The Boston Classical Orchestra under Steven Lipsitt presented an outstanding Faneuil Hall program last Sunday, featuring Gluck, Haydn and Mozart. It was pleasing to know that what was being played was contemporary music in the building’s early decades.
The program opened with an amiable performance of Gluck’s Overture in D Major, an upbeat work of Allegro, Andante and Presto. The last movement, in three, had an elastic bounce on the first beat. Especially considering the name, it is hard to imagine a more cheerful composer.
Following was Haydn’s Cello Concerto No. 2 in D Major, featuring Mee-Hae Ryo, whose playing combines musicality and chops. Haydn was a fine cellist, and Ryo was a worthy advocate. The performance was more leisurely than some, but allowed the music to speak. The second movement Adagio stands out for a cradle-song sweetness, and the final Allegro’s rondo features a delightful walking tune.
After intermission we were treated to a performance ranking with the best of anything I have heard anywhere. The winner of BCO’s first Young Artists Competition, violinist In Mo Yang, has set the bar extraordinarily high for future winners. At 19, he has the goods, and it’s almost impossible to describe how violin and bow seemed an extension of his body, with no difficulty whatsoever no matter how challenging the music. The work he chose, Mozart’s Violin Concerto No. 5, Turkish., can be heard everywhere, starting with countless auditions, yet Yang’s performance was natural and effortless, as if he were hearing the piece for the first time.
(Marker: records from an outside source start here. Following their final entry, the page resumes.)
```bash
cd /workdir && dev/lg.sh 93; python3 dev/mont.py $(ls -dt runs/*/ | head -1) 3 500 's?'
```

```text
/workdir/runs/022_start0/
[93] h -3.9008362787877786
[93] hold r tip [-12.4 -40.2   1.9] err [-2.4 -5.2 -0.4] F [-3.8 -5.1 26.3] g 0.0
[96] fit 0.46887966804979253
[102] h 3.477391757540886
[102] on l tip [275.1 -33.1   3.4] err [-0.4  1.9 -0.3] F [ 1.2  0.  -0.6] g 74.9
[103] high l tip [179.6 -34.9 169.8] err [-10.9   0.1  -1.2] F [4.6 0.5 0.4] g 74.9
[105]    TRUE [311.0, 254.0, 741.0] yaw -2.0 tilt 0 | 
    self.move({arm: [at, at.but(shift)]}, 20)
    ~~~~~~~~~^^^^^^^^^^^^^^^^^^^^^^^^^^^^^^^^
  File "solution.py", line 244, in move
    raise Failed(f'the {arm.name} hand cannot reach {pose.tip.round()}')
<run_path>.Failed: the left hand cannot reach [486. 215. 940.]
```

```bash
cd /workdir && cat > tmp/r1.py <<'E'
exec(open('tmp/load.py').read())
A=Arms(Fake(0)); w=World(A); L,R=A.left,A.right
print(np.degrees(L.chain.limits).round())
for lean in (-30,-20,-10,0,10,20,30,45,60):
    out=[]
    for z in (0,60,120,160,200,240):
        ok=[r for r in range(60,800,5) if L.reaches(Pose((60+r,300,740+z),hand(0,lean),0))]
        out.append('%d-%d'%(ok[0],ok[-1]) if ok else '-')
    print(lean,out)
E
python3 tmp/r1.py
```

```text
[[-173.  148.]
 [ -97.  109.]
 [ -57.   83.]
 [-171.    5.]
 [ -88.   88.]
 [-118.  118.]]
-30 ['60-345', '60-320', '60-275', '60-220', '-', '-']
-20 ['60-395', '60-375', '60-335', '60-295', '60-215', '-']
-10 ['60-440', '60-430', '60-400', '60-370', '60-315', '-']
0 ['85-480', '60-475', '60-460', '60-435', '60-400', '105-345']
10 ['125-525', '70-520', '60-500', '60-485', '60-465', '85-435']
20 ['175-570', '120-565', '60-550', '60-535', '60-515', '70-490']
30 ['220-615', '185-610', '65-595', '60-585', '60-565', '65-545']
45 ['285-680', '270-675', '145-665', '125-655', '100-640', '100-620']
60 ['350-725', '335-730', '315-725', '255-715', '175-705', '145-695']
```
The first movement opens with busy orchestral music which the violin interrupts with a soaring, calm rebuke, and then takes up the fast music: “Here, this is the way you do it!” The whole work is a delicious dialogue between violin and ensemble, as though Mozart (who was himself 19 when he wrote it) were playing with an enormous toy box. Yang’s cadenzas were in style and evocative, so he is a historically imaginative musician as well as technically brilliant. In the second movement, the orchestra was a touch too loud, but gorgeous suspensions in the oboes could be heard. The concluding Rondeau features a “Turkish” march which has a menacing chromaticism foreshadowing Don Giovanni, and the final cadenza an almost Till Eulenspiegel naughtiness.
After the standing ovation, Yang came back to perform the Largo from the third Bach Violin Sonata. One of the difficult things here is to carve out the individual lines from the double stops, but it was as though two completely different violin lines were housed in the same instrument—a true duet and at the same time totally unified. If this young man records the Bach, it will be a must-have album.

Written to welcome the composer’s patron Prince Esterhazy home from a visit to Paris and Versailles, Haydn’s Symphony No. 35 served to honor the BCO’s 35th season at Faneuil Hall.. In spots the horn section had difficulty with the wicked high parts, but it seemed like a fall by an Olympic skater trying a quadruple lutz: sometimes it’s just not your night. Other times they sounded glorious, golden and sinuous, more than earning their bow.
The BLO really shone in the symphony; overall, the concert was one of the best of the season.